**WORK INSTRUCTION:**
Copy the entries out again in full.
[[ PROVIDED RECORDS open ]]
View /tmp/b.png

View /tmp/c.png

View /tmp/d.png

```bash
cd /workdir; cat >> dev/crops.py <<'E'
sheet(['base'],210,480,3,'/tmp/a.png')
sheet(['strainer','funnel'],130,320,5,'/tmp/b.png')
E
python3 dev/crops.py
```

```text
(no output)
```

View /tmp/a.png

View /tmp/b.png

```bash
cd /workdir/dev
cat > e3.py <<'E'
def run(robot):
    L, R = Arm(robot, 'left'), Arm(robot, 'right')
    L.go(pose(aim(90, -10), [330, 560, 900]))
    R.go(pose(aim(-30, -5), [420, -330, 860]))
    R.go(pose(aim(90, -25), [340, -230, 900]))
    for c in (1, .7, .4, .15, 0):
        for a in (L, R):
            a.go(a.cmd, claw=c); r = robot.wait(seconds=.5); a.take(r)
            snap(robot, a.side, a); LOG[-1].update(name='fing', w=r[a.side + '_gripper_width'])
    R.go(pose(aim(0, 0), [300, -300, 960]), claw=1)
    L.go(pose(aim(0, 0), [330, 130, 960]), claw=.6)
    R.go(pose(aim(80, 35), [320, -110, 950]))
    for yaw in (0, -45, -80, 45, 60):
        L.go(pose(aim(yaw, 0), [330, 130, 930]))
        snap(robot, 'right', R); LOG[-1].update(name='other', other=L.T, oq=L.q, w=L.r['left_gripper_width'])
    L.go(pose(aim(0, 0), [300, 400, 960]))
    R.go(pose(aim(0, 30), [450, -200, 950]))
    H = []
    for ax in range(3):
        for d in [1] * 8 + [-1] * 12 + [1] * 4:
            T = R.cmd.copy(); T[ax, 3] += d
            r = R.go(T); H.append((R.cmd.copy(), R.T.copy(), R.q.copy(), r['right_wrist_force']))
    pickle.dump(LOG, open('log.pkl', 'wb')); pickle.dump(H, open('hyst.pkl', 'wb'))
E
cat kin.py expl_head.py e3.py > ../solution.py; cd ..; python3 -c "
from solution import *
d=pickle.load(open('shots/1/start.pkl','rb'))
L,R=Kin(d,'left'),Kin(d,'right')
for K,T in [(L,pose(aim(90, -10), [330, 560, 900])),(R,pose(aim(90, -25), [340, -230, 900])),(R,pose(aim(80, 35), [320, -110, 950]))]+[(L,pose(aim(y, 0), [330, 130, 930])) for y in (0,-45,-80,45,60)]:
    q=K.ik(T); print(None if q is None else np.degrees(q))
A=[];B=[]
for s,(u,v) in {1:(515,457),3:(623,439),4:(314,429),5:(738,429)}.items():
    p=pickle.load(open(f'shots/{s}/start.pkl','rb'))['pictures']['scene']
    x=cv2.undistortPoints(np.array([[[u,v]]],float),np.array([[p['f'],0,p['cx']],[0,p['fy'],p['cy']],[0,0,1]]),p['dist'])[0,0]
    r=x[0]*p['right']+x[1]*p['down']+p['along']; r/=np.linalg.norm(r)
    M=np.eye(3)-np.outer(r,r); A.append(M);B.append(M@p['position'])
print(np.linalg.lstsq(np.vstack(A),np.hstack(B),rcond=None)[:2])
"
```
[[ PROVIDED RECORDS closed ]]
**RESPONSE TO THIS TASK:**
View /tmp/b.png

View /tmp/c.png

View /tmp/d.png

```bash
cd /workdir; cat >> dev/crops.py <<'E'
sheet(['base'],210,480,3,'/tmp/a.png')
sheet(['strainer','funnel'],130,320,5,'/tmp/b.png')
E
python3 dev/crops.py
```

```text
(no output)
```

View /tmp/a.png

View /tmp/b.png

```bash
cd /workdir/dev
cat > e3.py <<'E'
def run(robot):
    L, R = Arm(robot, 'left'), Arm(robot, 'right')
    L.go(pose(aim(90, -10), [330, 560, 900]))
    R.go(pose(aim(-30, -5), [420, -330, 860]))
    R.go(pose(aim(90, -25), [340, -230, 900]))
    for c in (1, .7, .4, .15, 0):
        for a in (L, R):
            a.go(a.cmd, claw=c); r = robot.wait(seconds=.5); a.take(r)
            snap(robot, a.side, a); LOG[-1].update(name='fing', w=r[a.side + '_gripper_width'])
    R.go(pose(aim(0, 0), [300, -300, 960]), claw=1)
    L.go(pose(aim(0, 0), [330, 130, 960]), claw=.6)
    R.go(pose(aim(80, 35), [320, -110, 950]))
    for yaw in (0, -45, -80, 45, 60):
        L.go(pose(aim(yaw, 0), [330, 130, 930]))
        snap(robot, 'right', R); LOG[-1].update(name='other', other=L.T, oq=L.q, w=L.r['left_gripper_width'])
    L.go(pose(aim(0, 0), [300, 400, 960]))
    R.go(pose(aim(0, 30), [450, -200, 950]))
    H = []
    for ax in range(3):
        for d in [1] * 8 + [-1] * 12 + [1] * 4:
            T = R.cmd.copy(); T[ax, 3] += d
            r = R.go(T); H.append((R.cmd.copy(), R.T.copy(), R.q.copy(), r['right_wrist_force']))
    pickle.dump(LOG, open('log.pkl', 'wb')); pickle.dump(H, open('hyst.pkl', 'wb'))
E
cat kin.py expl_head.py e3.py > ../solution.py; cd ..; python3 -c "
from solution import *
d=pickle.load(open('shots/1/start.pkl','rb'))
L,R=Kin(d,'left'),Kin(d,'right')
for K,T in [(L,pose(aim(90, -10), [330, 560, 900])),(R,pose(aim(90, -25), [340, -230, 900])),(R,pose(aim(80, 35), [320, -110, 950]))]+[(L,pose(aim(y, 0), [330, 130, 930])) for y in (0,-45,-80,45,60)]:
    q=K.ik(T); print(None if q is None else np.degrees(q))
A=[];B=[]
for s,(u,v) in {1:(515,457),3:(623,439),4:(314,429),5:(738,429)}.items():
    p=pickle.load(open(f'shots/{s}/start.pkl','rb'))['pictures']['scene']
    x=cv2.undistortPoints(np.array([[[u,v]]],float),np.array([[p['f'],0,p['cx']],[0,p['fy'],p['cy']],[0,0,1]]),p['dist'])[0,0]
    r=x[0]*p['right']+x[1]*p['down']+p['along']; r/=np.linalg.norm(r)
    M=np.eye(3)-np.outer(r,r); A.append(M);B.append(M@p['position'])
print(np.linalg.lstsq(np.vstack(A),np.hstack(B),rcond=None)[:2])
"
```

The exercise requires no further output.